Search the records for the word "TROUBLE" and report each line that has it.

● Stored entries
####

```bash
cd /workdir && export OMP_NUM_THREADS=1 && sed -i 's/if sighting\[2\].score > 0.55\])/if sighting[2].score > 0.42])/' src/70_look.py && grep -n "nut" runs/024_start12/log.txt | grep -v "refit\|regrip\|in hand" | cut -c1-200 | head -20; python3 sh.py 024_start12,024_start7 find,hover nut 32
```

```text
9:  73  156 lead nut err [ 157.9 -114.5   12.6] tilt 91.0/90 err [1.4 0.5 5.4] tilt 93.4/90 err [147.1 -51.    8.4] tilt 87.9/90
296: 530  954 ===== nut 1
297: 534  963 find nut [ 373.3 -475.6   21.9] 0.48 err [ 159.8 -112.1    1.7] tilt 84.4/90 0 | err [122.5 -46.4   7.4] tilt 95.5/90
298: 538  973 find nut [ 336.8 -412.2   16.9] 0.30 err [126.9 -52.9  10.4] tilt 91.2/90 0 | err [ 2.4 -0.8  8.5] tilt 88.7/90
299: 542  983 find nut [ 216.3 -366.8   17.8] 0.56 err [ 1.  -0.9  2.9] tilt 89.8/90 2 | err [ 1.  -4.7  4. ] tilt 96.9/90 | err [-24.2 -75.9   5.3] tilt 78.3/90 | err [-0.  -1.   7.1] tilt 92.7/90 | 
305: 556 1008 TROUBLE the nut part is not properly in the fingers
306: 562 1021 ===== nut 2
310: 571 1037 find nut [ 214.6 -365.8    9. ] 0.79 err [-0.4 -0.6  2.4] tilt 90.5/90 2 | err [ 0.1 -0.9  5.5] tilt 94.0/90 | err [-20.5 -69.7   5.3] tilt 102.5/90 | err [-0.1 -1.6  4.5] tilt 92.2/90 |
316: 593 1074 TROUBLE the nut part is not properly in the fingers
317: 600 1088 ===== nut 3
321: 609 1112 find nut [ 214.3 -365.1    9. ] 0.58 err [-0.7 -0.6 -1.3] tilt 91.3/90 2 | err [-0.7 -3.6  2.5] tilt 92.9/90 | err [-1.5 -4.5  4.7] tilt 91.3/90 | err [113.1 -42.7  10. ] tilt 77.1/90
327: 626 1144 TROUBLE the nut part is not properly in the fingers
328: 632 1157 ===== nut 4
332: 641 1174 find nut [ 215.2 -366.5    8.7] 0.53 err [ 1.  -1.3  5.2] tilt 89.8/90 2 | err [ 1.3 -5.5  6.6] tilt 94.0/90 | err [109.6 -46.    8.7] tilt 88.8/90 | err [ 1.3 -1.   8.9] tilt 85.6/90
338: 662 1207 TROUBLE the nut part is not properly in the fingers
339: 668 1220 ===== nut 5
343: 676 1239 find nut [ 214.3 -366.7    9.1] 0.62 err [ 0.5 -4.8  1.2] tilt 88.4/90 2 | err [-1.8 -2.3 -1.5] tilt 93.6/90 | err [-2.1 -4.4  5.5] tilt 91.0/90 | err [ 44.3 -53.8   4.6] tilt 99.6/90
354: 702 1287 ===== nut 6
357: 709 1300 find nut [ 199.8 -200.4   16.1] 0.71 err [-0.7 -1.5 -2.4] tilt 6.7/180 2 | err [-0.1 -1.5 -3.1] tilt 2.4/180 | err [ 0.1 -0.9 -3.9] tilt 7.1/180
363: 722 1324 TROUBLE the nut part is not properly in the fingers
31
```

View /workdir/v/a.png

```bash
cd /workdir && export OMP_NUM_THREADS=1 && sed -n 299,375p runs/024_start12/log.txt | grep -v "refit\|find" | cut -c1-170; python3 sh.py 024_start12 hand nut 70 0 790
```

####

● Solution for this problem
305: 556 1008 TROUBLE the nut part is not properly in the fingers
316: 593 1074 TROUBLE the nut part is not properly in the fingers
327: 626 1144 TROUBLE the nut part is not properly in the fingers
338: 662 1207 TROUBLE the nut part is not properly in the fingers
363: 722 1324 TROUBLE the nut part is not properly in the fingers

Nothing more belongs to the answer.